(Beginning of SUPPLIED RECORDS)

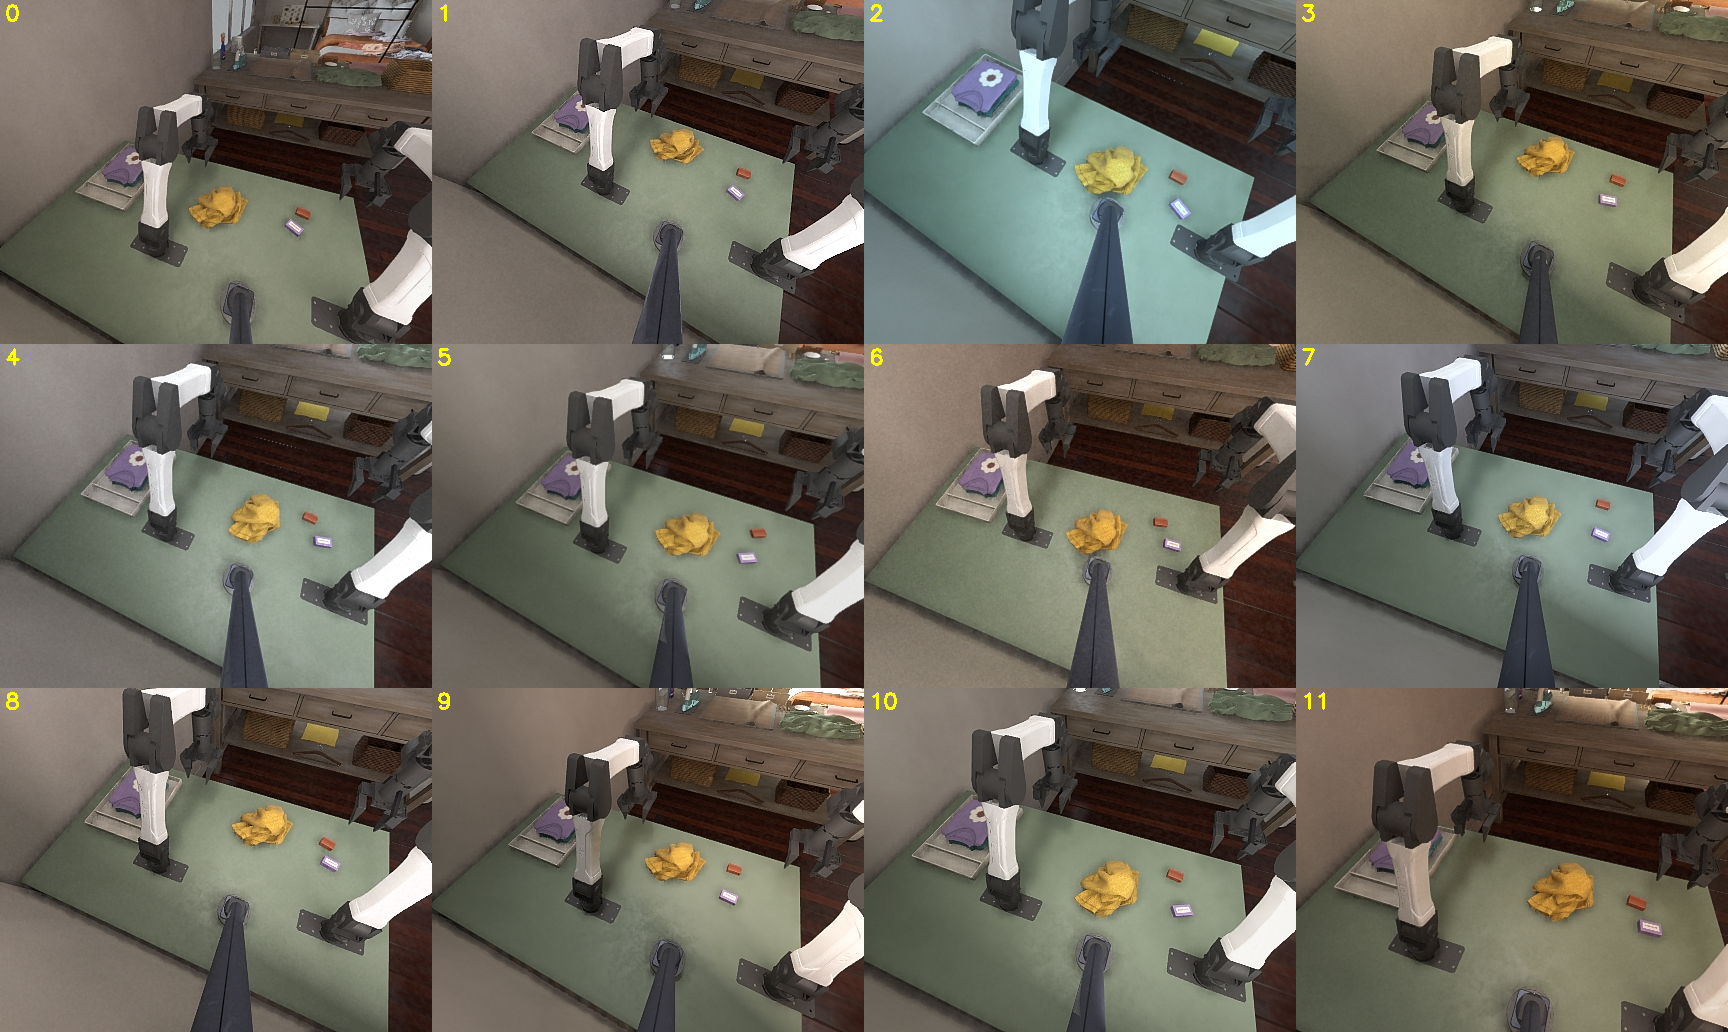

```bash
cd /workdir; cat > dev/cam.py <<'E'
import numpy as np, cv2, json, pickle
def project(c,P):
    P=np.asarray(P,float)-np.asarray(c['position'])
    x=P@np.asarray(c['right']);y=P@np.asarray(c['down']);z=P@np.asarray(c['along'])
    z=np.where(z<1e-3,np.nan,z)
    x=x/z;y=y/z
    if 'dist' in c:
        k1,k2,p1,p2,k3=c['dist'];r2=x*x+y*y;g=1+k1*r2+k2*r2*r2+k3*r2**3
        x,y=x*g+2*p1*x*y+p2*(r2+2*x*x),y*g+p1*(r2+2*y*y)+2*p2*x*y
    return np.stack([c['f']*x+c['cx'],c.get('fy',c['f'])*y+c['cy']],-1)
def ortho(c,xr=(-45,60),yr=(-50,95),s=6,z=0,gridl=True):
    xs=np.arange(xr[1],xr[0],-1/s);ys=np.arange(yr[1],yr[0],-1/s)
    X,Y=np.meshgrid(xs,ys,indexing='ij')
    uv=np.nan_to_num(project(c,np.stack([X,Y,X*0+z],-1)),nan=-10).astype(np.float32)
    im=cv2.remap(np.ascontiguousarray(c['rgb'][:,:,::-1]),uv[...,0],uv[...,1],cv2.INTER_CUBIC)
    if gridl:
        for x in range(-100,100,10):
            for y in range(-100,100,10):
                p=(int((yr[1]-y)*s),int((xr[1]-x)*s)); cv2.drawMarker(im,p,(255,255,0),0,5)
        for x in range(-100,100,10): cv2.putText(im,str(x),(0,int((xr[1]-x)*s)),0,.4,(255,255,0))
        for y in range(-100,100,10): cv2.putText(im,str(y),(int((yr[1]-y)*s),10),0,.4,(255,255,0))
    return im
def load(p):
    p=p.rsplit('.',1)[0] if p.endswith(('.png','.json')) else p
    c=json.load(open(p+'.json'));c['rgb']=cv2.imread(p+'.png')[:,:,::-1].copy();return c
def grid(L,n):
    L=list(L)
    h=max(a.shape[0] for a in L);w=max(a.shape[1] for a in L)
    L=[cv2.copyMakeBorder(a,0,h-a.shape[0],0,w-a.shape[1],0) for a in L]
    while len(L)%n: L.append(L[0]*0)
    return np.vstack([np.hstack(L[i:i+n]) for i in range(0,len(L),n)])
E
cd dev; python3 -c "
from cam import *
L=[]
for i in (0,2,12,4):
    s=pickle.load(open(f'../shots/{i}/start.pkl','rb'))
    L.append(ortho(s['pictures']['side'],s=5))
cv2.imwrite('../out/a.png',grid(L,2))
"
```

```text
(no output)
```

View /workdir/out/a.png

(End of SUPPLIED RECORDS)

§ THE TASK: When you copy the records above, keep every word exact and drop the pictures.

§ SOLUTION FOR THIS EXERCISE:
```bash
cd /workdir; cat > dev/cam.py <<'E'
import numpy as np, cv2, json, pickle
def project(c,P):
    P=np.asarray(P,float)-np.asarray(c['position'])
    x=P@np.asarray(c['right']);y=P@np.asarray(c['down']);z=P@np.asarray(c['along'])
    z=np.where(z<1e-3,np.nan,z)
    x=x/z;y=y/z
    if 'dist' in c:
        k1,k2,p1,p2,k3=c['dist'];r2=x*x+y*y;g=1+k1*r2+k2*r2*r2+k3*r2**3
        x,y=x*g+2*p1*x*y+p2*(r2+2*x*x),y*g+p1*(r2+2*y*y)+2*p2*x*y
    return np.stack([c['f']*x+c['cx'],c.get('fy',c['f'])*y+c['cy']],-1)
def ortho(c,xr=(-45,60),yr=(-50,95),s=6,z=0,gridl=True):
    xs=np.arange(xr[1],xr[0],-1/s);ys=np.arange(yr[1],yr[0],-1/s)
    X,Y=np.meshgrid(xs,ys,indexing='ij')
    uv=np.nan_to_num(project(c,np.stack([X,Y,X*0+z],-1)),nan=-10).astype(np.float32)
    im=cv2.remap(np.ascontiguousarray(c['rgb'][:,:,::-1]),uv[...,0],uv[...,1],cv2.INTER_CUBIC)
    if gridl:
        for x in range(-100,100,10):
            for y in range(-100,100,10):
                p=(int((yr[1]-y)*s),int((xr[1]-x)*s)); cv2.drawMarker(im,p,(255,255,0),0,5)
        for x in range(-100,100,10): cv2.putText(im,str(x),(0,int((xr[1]-x)*s)),0,.4,(255,255,0))
        for y in range(-100,100,10): cv2.putText(im,str(y),(int((yr[1]-y)*s),10),0,.4,(255,255,0))
    return im
def load(p):
    p=p.rsplit('.',1)[0] if p.endswith(('.png','.json')) else p
    c=json.load(open(p+'.json'));c['rgb']=cv2.imread(p+'.png')[:,:,::-1].copy();return c
def grid(L,n):
    L=list(L)
    h=max(a.shape[0] for a in L);w=max(a.shape[1] for a in L)
    L=[cv2.copyMakeBorder(a,0,h-a.shape[0],0,w-a.shape[1],0) for a in L]
    while len(L)%n: L.append(L[0]*0)
    return np.vstack([np.hstack(L[i:i+n]) for i in range(0,len(L),n)])
E
cd dev; python3 -c "
from cam import *
L=[]
for i in (0,2,12,4):
    s=pickle.load(open(f'../shots/{i}/start.pkl','rb'))
    L.append(ortho(s['pictures']['side'],s=5))
cv2.imwrite('../out/a.png',grid(L,2))
"
```

```text
(no output)
```

View /workdir/out/a.png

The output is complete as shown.